When the idea for the monument was mooted by the Alumni International Singapore, it seemed that it would only be a matter of time before $200,000 required to build it would be raised. A temporary site was selected for its forerunner, the foundation stone. Its position at the end of the seafront along which many immigrants would have come ashore was one of significance. However, attempts at finding a suitable design through a competition and to raise the necessary funds, proved unsuccessful. Neither a suitable design was arrived at nor were sufficient funds raised and in time. The Alumni International would make an about turn on the monument and the funds raised were channelled instead into other areas in 1985.

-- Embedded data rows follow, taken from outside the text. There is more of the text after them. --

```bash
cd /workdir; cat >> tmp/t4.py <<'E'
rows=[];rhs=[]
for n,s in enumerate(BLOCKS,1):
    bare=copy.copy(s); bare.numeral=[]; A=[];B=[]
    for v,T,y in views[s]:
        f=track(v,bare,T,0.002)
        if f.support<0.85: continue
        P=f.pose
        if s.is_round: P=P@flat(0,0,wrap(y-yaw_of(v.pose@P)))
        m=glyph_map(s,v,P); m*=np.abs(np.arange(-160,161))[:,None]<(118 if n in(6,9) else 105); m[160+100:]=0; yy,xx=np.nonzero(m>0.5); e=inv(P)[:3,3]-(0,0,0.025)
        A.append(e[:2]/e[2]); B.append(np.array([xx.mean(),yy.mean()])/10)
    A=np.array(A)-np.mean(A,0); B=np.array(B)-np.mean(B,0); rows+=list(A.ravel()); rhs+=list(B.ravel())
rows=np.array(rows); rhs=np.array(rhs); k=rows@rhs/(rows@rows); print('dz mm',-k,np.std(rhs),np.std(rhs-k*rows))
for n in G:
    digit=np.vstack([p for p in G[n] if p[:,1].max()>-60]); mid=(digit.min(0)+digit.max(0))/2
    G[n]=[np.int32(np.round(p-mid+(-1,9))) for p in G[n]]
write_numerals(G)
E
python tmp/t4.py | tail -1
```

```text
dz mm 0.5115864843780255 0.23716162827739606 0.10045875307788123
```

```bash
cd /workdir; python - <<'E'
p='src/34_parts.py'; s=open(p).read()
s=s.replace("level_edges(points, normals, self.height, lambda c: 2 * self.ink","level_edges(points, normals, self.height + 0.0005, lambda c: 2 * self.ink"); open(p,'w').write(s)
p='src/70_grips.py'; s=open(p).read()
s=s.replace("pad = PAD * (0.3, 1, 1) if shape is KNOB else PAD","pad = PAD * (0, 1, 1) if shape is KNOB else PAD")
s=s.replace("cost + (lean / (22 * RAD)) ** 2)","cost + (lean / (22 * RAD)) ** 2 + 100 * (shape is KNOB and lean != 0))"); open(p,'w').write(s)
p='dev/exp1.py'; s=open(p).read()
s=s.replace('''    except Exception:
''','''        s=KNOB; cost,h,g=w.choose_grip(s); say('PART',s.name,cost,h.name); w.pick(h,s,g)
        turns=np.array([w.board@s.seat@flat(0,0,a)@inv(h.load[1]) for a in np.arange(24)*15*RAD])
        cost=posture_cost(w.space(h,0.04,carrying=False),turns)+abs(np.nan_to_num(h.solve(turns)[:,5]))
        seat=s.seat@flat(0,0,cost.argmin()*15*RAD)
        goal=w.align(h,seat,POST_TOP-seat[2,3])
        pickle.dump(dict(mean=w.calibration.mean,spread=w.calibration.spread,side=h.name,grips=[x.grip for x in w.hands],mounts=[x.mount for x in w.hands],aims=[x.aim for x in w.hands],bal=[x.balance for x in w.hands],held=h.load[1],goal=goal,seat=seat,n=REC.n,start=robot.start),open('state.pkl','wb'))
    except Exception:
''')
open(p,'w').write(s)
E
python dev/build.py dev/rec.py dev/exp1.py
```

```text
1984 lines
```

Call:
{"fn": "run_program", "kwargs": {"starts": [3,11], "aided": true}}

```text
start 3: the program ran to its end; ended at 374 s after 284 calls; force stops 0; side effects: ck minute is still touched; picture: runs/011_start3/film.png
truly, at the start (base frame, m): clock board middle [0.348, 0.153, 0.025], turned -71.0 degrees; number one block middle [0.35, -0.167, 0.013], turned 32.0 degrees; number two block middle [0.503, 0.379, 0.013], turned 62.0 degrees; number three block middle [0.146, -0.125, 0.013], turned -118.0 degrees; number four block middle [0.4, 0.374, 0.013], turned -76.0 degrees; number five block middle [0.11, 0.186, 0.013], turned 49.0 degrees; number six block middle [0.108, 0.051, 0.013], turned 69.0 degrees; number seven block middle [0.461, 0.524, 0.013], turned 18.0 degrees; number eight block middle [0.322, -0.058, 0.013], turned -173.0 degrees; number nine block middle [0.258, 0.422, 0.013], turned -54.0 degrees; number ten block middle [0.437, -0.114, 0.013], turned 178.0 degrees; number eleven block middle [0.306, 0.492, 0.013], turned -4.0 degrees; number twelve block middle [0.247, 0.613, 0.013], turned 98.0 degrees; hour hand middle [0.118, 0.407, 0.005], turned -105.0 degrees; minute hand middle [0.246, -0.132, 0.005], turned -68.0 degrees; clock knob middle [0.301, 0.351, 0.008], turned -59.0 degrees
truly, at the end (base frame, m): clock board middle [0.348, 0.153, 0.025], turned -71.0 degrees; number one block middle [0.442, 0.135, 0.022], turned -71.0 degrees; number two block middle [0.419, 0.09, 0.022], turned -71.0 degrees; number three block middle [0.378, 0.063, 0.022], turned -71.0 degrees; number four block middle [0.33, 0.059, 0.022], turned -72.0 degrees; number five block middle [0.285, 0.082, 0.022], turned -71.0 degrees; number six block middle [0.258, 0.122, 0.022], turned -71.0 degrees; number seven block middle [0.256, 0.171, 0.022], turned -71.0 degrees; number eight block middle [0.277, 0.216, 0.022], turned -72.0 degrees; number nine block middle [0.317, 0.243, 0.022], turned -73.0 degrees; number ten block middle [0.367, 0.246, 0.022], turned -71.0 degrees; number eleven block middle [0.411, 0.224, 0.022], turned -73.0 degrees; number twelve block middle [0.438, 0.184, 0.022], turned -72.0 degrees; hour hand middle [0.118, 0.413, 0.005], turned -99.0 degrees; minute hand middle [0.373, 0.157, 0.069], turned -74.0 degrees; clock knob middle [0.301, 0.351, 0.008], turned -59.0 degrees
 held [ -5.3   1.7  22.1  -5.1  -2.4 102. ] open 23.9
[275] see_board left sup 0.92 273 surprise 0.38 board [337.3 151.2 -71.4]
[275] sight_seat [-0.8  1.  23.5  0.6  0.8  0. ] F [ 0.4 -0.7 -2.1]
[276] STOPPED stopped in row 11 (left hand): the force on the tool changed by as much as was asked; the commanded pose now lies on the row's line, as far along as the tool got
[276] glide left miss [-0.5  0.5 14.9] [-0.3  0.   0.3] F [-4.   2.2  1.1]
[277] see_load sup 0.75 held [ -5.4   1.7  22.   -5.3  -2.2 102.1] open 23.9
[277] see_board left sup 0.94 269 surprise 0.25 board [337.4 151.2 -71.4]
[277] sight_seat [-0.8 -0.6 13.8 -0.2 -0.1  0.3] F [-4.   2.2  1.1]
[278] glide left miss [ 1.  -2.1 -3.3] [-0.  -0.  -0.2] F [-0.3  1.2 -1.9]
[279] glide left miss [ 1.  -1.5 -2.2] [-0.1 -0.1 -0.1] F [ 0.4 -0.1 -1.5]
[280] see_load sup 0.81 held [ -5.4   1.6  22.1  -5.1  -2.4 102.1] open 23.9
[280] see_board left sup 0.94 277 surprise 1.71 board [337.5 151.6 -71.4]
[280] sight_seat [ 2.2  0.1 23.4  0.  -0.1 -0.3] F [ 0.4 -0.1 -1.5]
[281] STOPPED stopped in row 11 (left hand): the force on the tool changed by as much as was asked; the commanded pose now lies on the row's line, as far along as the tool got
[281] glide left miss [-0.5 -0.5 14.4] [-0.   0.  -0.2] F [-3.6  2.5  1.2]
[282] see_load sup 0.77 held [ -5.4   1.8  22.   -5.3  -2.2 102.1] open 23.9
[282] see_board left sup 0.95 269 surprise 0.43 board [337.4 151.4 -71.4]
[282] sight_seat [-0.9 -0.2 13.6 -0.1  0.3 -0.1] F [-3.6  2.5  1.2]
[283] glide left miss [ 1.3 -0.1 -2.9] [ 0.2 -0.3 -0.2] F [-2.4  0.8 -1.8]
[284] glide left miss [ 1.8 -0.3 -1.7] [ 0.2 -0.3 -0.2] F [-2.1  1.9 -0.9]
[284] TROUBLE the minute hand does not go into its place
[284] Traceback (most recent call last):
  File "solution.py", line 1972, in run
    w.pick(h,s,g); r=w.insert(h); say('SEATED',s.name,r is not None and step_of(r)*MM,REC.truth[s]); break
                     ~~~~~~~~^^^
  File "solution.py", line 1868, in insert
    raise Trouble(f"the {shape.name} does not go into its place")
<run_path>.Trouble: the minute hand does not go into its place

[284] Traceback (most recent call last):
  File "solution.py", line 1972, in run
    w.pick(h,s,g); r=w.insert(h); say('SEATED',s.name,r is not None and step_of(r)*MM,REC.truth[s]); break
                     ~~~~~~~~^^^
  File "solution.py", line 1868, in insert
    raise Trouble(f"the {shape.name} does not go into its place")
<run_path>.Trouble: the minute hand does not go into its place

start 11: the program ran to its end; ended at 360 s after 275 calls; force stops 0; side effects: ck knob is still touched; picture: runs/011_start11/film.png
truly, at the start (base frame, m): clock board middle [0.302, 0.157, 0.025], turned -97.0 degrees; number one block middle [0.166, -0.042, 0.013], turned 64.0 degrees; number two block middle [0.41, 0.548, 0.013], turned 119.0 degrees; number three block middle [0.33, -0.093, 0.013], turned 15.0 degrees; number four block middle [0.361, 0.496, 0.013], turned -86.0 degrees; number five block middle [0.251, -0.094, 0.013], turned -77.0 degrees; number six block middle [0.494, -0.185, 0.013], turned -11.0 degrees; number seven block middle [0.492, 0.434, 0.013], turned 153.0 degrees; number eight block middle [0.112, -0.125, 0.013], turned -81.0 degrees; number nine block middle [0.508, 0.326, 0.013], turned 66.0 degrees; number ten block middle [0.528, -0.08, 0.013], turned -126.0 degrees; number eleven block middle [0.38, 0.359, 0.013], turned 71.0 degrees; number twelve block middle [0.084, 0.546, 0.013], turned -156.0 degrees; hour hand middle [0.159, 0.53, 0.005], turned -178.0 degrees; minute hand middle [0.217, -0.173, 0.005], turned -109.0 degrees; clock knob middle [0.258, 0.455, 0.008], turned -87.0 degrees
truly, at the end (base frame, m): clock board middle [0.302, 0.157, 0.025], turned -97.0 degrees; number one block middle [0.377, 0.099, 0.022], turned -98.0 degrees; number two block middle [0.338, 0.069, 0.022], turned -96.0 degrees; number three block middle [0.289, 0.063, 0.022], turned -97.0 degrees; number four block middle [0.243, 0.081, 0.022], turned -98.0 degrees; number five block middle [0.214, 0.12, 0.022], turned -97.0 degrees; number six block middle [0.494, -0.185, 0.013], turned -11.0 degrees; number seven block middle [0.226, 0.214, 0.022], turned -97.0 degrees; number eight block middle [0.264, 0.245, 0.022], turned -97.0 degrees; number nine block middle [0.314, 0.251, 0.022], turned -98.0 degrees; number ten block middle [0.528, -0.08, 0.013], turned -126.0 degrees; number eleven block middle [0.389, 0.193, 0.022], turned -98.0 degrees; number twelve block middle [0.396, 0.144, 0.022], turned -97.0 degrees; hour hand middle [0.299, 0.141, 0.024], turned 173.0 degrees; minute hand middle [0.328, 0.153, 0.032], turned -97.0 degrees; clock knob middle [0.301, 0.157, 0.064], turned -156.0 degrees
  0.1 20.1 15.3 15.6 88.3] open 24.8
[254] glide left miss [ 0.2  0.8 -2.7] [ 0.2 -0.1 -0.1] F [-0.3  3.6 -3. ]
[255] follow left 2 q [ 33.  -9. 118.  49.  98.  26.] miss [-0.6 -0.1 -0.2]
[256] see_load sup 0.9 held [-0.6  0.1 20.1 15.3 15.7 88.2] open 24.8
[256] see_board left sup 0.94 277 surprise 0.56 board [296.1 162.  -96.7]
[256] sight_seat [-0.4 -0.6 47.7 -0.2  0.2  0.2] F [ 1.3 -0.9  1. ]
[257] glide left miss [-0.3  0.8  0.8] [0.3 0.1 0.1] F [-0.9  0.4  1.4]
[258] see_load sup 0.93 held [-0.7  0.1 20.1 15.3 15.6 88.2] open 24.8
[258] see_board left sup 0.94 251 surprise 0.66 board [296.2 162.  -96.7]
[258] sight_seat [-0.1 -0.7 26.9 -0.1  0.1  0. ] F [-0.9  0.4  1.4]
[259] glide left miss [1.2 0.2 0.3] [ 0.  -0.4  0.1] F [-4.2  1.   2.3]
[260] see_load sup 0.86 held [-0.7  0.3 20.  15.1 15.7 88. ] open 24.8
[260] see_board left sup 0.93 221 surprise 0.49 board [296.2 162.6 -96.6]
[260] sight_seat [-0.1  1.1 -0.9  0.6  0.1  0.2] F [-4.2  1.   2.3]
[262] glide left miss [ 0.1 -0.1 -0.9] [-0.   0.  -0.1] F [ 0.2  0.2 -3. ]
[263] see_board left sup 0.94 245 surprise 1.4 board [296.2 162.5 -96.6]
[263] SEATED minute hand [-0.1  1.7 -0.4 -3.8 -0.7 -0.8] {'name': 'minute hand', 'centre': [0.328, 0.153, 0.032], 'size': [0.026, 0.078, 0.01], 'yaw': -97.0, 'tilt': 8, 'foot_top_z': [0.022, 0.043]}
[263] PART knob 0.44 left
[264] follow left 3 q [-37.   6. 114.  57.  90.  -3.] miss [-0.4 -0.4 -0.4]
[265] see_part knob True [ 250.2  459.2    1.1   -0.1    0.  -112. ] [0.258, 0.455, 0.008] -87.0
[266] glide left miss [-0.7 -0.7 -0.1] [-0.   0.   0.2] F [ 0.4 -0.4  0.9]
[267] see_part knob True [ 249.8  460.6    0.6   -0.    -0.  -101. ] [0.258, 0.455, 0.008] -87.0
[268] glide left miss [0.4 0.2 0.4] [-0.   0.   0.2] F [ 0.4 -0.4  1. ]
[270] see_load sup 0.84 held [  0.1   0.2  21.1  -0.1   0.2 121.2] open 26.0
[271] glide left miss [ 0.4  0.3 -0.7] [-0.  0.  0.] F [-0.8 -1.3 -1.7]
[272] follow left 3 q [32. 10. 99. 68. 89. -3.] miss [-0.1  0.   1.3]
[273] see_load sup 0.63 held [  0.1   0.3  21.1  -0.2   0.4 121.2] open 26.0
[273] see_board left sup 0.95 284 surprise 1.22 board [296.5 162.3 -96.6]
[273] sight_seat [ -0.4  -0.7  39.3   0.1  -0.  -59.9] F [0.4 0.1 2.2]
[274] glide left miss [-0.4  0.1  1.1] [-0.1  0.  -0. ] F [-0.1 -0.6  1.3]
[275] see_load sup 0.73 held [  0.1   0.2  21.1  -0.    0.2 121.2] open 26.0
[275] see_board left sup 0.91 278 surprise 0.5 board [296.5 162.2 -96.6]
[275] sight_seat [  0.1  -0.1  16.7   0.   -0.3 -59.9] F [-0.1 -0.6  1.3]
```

View from the street through the fence of the National Archives.

That the monument was never built and that the foundation stone now lies in relative obscurity, is perhaps a reflection of who we have become as Singaporeans; lacking in the sense of who we really are and also of how we have got to where we are. We now embrace the new, the modern adornments we have decorated our city with, and have discarded much of what connected us with our humble past.

Not all of course has been lost. In what we have held on too we find a glimmer of hope, as the case for the stone may be. What would certainly be good to see is the monument built in time perhaps for the bicentennial in 2019 of modern Singapore’s founding – a milestone that is certainly an opportune time to remember those who came from far and wide to make Singapore what it is today.

Another view of the early founders’ stone from the inside of the National Archives compound.

The stone is located somewhat hidden from view in front of the lobby of the National Archives.

Update (July 2010):

The Foundation Stone was returned to the Collyer Quay area in July 2010, placed outside the Singapore River end of the Fullerton Building.


Its new position as of July 2010, by the Fullerton Building.